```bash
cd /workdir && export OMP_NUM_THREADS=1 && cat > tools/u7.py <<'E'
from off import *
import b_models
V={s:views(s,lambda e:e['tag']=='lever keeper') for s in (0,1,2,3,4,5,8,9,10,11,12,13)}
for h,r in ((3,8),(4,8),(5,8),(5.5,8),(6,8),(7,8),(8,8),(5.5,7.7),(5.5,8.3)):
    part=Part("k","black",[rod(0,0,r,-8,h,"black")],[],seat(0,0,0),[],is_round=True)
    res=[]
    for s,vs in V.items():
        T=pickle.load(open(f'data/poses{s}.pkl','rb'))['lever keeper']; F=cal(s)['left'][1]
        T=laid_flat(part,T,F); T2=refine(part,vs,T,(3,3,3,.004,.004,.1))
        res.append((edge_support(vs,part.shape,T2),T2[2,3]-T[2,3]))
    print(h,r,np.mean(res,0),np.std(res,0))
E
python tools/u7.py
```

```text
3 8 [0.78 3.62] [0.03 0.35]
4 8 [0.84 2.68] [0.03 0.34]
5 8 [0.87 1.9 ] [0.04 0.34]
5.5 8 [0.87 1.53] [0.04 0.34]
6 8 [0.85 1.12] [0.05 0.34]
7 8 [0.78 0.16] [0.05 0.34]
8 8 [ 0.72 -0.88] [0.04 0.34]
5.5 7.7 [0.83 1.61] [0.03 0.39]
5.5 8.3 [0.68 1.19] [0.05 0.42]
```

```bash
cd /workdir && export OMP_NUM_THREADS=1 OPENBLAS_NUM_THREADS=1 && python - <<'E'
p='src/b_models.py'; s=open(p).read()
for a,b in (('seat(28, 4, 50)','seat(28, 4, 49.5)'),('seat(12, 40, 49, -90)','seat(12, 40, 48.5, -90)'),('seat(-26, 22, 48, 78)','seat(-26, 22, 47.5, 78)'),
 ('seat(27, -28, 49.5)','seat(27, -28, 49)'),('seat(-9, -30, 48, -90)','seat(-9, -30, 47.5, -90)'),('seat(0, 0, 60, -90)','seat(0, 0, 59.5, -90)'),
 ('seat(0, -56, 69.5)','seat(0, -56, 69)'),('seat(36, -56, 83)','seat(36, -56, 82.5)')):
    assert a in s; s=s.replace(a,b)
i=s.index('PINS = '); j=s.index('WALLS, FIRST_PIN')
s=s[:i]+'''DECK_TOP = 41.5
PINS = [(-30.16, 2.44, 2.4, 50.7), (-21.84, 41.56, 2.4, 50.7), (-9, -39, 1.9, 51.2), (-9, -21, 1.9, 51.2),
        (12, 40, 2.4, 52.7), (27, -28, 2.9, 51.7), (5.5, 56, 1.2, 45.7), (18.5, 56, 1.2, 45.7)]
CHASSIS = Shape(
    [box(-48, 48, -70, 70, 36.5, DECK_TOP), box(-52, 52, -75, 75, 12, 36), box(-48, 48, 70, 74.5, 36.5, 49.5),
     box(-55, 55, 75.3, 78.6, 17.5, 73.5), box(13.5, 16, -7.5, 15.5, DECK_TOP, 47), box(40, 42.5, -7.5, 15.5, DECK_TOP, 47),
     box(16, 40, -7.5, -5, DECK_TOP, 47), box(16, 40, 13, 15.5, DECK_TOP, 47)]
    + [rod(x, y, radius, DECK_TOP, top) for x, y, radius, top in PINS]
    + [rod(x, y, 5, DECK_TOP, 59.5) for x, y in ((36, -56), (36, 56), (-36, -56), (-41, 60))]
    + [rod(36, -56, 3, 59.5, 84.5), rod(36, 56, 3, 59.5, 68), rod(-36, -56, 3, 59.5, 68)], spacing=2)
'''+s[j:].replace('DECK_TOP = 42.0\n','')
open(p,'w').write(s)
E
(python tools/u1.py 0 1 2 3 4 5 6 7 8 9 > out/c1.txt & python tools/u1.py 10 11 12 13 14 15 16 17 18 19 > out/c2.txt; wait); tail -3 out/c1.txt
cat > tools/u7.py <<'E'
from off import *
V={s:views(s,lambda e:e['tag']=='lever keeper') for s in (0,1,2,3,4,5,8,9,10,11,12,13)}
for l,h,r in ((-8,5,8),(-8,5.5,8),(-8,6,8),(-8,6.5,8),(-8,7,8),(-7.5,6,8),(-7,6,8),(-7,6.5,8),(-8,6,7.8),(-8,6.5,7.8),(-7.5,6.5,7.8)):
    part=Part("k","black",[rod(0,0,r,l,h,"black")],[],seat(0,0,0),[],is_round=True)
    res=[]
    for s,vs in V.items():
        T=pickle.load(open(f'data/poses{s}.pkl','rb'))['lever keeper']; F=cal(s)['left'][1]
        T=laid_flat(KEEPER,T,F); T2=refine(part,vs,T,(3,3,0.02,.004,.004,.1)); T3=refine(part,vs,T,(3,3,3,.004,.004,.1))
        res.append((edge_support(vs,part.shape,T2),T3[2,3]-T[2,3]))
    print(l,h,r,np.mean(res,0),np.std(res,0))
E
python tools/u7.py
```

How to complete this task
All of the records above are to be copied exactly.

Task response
```bash
cd /workdir && export OMP_NUM_THREADS=1 && cat > tools/u7.py <<'E'
from off import *
import b_models
V={s:views(s,lambda e:e['tag']=='lever keeper') for s in (0,1,2,3,4,5,8,9,10,11,12,13)}
for h,r in ((3,8),(4,8),(5,8),(5.5,8),(6,8),(7,8),(8,8),(5.5,7.7),(5.5,8.3)):
    part=Part("k","black",[rod(0,0,r,-8,h,"black")],[],seat(0,0,0),[],is_round=True)
    res=[]
    for s,vs in V.items():
        T=pickle.load(open(f'data/poses{s}.pkl','rb'))['lever keeper']; F=cal(s)['left'][1]
        T=laid_flat(part,T,F); T2=refine(part,vs,T,(3,3,3,.004,.004,.1))
        res.append((edge_support(vs,part.shape,T2),T2[2,3]-T[2,3]))
    print(h,r,np.mean(res,0),np.std(res,0))
E
python tools/u7.py
```

```text
3 8 [0.78 3.62] [0.03 0.35]
4 8 [0.84 2.68] [0.03 0.34]
5 8 [0.87 1.9 ] [0.04 0.34]
5.5 8 [0.87 1.53] [0.04 0.34]
6 8 [0.85 1.12] [0.05 0.34]
7 8 [0.78 0.16] [0.05 0.34]
8 8 [ 0.72 -0.88] [0.04 0.34]
5.5 7.7 [0.83 1.61] [0.03 0.39]
5.5 8.3 [0.68 1.19] [0.05 0.42]
```

```bash
cd /workdir && export OMP_NUM_THREADS=1 OPENBLAS_NUM_THREADS=1 && python - <<'E'
p='src/b_models.py'; s=open(p).read()
for a,b in (('seat(28, 4, 50)','seat(28, 4, 49.5)'),('seat(12, 40, 49, -90)','seat(12, 40, 48.5, -90)'),('seat(-26, 22, 48, 78)','seat(-26, 22, 47.5, 78)'),
 ('seat(27, -28, 49.5)','seat(27, -28, 49)'),('seat(-9, -30, 48, -90)','seat(-9, -30, 47.5, -90)'),('seat(0, 0, 60, -90)','seat(0, 0, 59.5, -90)'),
 ('seat(0, -56, 69.5)','seat(0, -56, 69)'),('seat(36, -56, 83)','seat(36, -56, 82.5)')):
    assert a in s; s=s.replace(a,b)
i=s.index('PINS = '); j=s.index('WALLS, FIRST_PIN')
s=s[:i]+'''DECK_TOP = 41.5
PINS = [(-30.16, 2.44, 2.4, 50.7), (-21.84, 41.56, 2.4, 50.7), (-9, -39, 1.9, 51.2), (-9, -21, 1.9, 51.2),
        (12, 40, 2.4, 52.7), (27, -28, 2.9, 51.7), (5.5, 56, 1.2, 45.7), (18.5, 56, 1.2, 45.7)]
CHASSIS = Shape(
    [box(-48, 48, -70, 70, 36.5, DECK_TOP), box(-52, 52, -75, 75, 12, 36), box(-48, 48, 70, 74.5, 36.5, 49.5),
     box(-55, 55, 75.3, 78.6, 17.5, 73.5), box(13.5, 16, -7.5, 15.5, DECK_TOP, 47), box(40, 42.5, -7.5, 15.5, DECK_TOP, 47),
     box(16, 40, -7.5, -5, DECK_TOP, 47), box(16, 40, 13, 15.5, DECK_TOP, 47)]
    + [rod(x, y, radius, DECK_TOP, top) for x, y, radius, top in PINS]
    + [rod(x, y, 5, DECK_TOP, 59.5) for x, y in ((36, -56), (36, 56), (-36, -56), (-41, 60))]
    + [rod(36, -56, 3, 59.5, 84.5), rod(36, 56, 3, 59.5, 68), rod(-36, -56, 3, 59.5, 68)], spacing=2)
'''+s[j:].replace('DECK_TOP = 42.0\n','')
open(p,'w').write(s)
E
(python tools/u1.py 0 1 2 3 4 5 6 7 8 9 > out/c1.txt & python tools/u1.py 10 11 12 13 14 15 16 17 18 19 > out/c2.txt; wait); tail -3 out/c1.txt
cat > tools/u7.py <<'E'
from off import *
V={s:views(s,lambda e:e['tag']=='lever keeper') for s in (0,1,2,3,4,5,8,9,10,11,12,13)}
for l,h,r in ((-8,5,8),(-8,5.5,8),(-8,6,8),(-8,6.5,8),(-8,7,8),(-7.5,6,8),(-7,6,8),(-7,6.5,8),(-8,6,7.8),(-8,6.5,7.8),(-7.5,6.5,7.8)):
    part=Part("k","black",[rod(0,0,r,l,h,"black")],[],seat(0,0,0),[],is_round=True)
    res=[]
    for s,vs in V.items():
        T=pickle.load(open(f'data/poses{s}.pkl','rb'))['lever keeper']; F=cal(s)['left'][1]
        T=laid_flat(KEEPER,T,F); T2=refine(part,vs,T,(3,3,0.02,.004,.004,.1)); T3=refine(part,vs,T,(3,3,3,.004,.004,.1))
        res.append((edge_support(vs,part.shape,T2),T3[2,3]-T[2,3]))
    print(l,h,r,np.mean(res,0),np.std(res,0))
E
python tools/u7.py
```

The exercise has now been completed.